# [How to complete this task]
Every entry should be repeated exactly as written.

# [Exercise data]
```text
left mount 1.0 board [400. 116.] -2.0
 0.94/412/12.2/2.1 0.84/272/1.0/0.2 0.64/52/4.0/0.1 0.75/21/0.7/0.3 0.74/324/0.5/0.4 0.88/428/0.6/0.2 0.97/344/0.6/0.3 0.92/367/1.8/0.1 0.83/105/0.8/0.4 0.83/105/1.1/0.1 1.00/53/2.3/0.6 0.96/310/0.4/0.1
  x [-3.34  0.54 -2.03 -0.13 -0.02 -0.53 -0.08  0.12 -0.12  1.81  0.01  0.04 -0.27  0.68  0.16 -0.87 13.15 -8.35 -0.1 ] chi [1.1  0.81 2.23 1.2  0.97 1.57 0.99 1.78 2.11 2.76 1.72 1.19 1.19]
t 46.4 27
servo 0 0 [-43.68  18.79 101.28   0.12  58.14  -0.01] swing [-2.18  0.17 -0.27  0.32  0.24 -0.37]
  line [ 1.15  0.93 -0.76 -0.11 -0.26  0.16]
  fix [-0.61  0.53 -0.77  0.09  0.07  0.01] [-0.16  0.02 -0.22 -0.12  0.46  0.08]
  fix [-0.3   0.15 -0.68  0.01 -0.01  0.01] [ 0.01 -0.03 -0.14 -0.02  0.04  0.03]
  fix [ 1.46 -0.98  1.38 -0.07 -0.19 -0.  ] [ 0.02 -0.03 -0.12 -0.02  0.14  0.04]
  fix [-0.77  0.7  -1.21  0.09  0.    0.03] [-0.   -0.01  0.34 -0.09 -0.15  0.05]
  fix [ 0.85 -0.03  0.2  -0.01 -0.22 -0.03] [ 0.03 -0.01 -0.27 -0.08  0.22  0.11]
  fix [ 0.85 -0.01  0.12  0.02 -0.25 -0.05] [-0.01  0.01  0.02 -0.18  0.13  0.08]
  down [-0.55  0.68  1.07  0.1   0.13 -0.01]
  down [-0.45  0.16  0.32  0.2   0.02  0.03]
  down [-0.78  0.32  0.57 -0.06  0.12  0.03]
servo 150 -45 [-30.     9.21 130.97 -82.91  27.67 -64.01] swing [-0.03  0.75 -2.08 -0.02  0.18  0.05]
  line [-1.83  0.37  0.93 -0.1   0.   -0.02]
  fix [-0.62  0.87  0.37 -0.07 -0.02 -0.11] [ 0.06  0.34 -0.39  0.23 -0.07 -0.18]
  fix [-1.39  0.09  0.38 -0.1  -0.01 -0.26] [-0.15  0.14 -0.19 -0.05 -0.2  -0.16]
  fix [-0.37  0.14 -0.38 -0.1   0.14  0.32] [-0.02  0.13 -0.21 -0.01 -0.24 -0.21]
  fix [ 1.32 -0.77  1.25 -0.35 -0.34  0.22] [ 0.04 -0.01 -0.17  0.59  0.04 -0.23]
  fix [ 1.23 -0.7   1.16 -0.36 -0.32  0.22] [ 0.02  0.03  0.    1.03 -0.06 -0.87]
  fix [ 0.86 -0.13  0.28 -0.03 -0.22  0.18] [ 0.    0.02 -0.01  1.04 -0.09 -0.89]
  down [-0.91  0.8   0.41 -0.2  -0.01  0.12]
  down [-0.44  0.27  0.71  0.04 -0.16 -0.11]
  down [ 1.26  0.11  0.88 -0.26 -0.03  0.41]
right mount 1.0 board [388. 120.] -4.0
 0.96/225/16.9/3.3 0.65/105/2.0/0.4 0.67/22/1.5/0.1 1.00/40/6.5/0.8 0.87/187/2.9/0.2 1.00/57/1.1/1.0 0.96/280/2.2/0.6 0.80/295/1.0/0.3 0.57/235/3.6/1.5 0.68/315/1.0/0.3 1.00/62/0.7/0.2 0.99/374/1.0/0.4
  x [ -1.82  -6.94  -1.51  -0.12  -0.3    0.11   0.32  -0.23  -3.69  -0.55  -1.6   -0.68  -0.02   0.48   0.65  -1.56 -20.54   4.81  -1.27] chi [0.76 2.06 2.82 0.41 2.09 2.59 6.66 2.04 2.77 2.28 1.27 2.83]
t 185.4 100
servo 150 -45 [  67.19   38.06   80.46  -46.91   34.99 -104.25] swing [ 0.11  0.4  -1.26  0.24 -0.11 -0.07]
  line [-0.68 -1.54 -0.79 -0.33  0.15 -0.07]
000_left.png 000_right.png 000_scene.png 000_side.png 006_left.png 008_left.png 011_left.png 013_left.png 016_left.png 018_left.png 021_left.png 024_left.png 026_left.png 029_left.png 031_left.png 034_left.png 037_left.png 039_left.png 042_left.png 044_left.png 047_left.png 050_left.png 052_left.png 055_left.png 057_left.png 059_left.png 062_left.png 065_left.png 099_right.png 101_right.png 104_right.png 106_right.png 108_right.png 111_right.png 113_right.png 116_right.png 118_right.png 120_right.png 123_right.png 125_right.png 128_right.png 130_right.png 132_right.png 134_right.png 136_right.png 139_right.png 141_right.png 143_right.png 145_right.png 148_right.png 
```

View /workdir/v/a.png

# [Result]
```text
left mount 1.0 board [400. 116.] -2.0
 0.94/412/12.2/2.1 0.84/272/1.0/0.2 0.64/52/4.0/0.1 0.75/21/0.7/0.3 0.74/324/0.5/0.4 0.88/428/0.6/0.2 0.97/344/0.6/0.3 0.92/367/1.8/0.1 0.83/105/0.8/0.4 0.83/105/1.1/0.1 1.00/53/2.3/0.6 0.96/310/0.4/0.1
  x [-3.34  0.54 -2.03 -0.13 -0.02 -0.53 -0.08  0.12 -0.12  1.81  0.01  0.04 -0.27  0.68  0.16 -0.87 13.15 -8.35 -0.1 ] chi [1.1  0.81 2.23 1.2  0.97 1.57 0.99 1.78 2.11 2.76 1.72 1.19 1.19]
t 46.4 27
servo 0 0 [-43.68  18.79 101.28   0.12  58.14  -0.01] swing [-2.18  0.17 -0.27  0.32  0.24 -0.37]
  line [ 1.15  0.93 -0.76 -0.11 -0.26  0.16]
  fix [-0.61  0.53 -0.77  0.09  0.07  0.01] [-0.16  0.02 -0.22 -0.12  0.46  0.08]
  fix [-0.3   0.15 -0.68  0.01 -0.01  0.01] [ 0.01 -0.03 -0.14 -0.02  0.04  0.03]
  fix [ 1.46 -0.98  1.38 -0.07 -0.19 -0.  ] [ 0.02 -0.03 -0.12 -0.02  0.14  0.04]
  fix [-0.77  0.7  -1.21  0.09  0.    0.03] [-0.   -0.01  0.34 -0.09 -0.15  0.05]
  fix [ 0.85 -0.03  0.2  -0.01 -0.22 -0.03] [ 0.03 -0.01 -0.27 -0.08  0.22  0.11]
  fix [ 0.85 -0.01  0.12  0.02 -0.25 -0.05] [-0.01  0.01  0.02 -0.18  0.13  0.08]
  down [-0.55  0.68  1.07  0.1   0.13 -0.01]
  down [-0.45  0.16  0.32  0.2   0.02  0.03]
  down [-0.78  0.32  0.57 -0.06  0.12  0.03]
servo 150 -45 [-30.     9.21 130.97 -82.91  27.67 -64.01] swing [-0.03  0.75 -2.08 -0.02  0.18  0.05]
  line [-1.83  0.37  0.93 -0.1   0.   -0.02]
  fix [-0.62  0.87  0.37 -0.07 -0.02 -0.11] [ 0.06  0.34 -0.39  0.23 -0.07 -0.18]
  fix [-1.39  0.09  0.38 -0.1  -0.01 -0.26] [-0.15  0.14 -0.19 -0.05 -0.2  -0.16]
  fix [-0.37  0.14 -0.38 -0.1   0.14  0.32] [-0.02  0.13 -0.21 -0.01 -0.24 -0.21]
  fix [ 1.32 -0.77  1.25 -0.35 -0.34  0.22] [ 0.04 -0.01 -0.17  0.59  0.04 -0.23]
  fix [ 1.23 -0.7   1.16 -0.36 -0.32  0.22] [ 0.02  0.03  0.    1.03 -0.06 -0.87]
  fix [ 0.86 -0.13  0.28 -0.03 -0.22  0.18] [ 0.    0.02 -0.01  1.04 -0.09 -0.89]
  down [-0.91  0.8   0.41 -0.2  -0.01  0.12]
  down [-0.44  0.27  0.71  0.04 -0.16 -0.11]
  down [ 1.26  0.11  0.88 -0.26 -0.03  0.41]
right mount 1.0 board [388. 120.] -4.0
 0.96/225/16.9/3.3 0.65/105/2.0/0.4 0.67/22/1.5/0.1 1.00/40/6.5/0.8 0.87/187/2.9/0.2 1.00/57/1.1/1.0 0.96/280/2.2/0.6 0.80/295/1.0/0.3 0.57/235/3.6/1.5 0.68/315/1.0/0.3 1.00/62/0.7/0.2 0.99/374/1.0/0.4
  x [ -1.82  -6.94  -1.51  -0.12  -0.3    0.11   0.32  -0.23  -3.69  -0.55  -1.6   -0.68  -0.02   0.48   0.65  -1.56 -20.54   4.81  -1.27] chi [0.76 2.06 2.82 0.41 2.09 2.59 6.66 2.04 2.77 2.28 1.27 2.83]
t 185.4 100
servo 150 -45 [  67.19   38.06   80.46  -46.91   34.99 -104.25] swing [ 0.11  0.4  -1.26  0.24 -0.11 -0.07]
  line [-0.68 -1.54 -0.79 -0.33  0.15 -0.07]
000_left.png 000_right.png 000_scene.png 000_side.png 006_left.png 008_left.png 011_left.png 013_left.png 016_left.png 018_left.png 021_left.png 024_left.png 026_left.png 029_left.png 031_left.png 034_left.png 037_left.png 039_left.png 042_left.png 044_left.png 047_left.png 050_left.png 052_left.png 055_left.png 057_left.png 059_left.png 062_left.png 065_left.png 099_right.png 101_right.png 104_right.png 106_right.png 108_right.png 111_right.png 113_right.png 116_right.png 118_right.png 120_right.png 123_right.png 125_right.png 128_right.png 130_right.png 132_right.png 134_right.png 136_right.png 139_right.png 141_right.png 143_right.png 145_right.png 148_right.png 
```

View /workdir/v/a.png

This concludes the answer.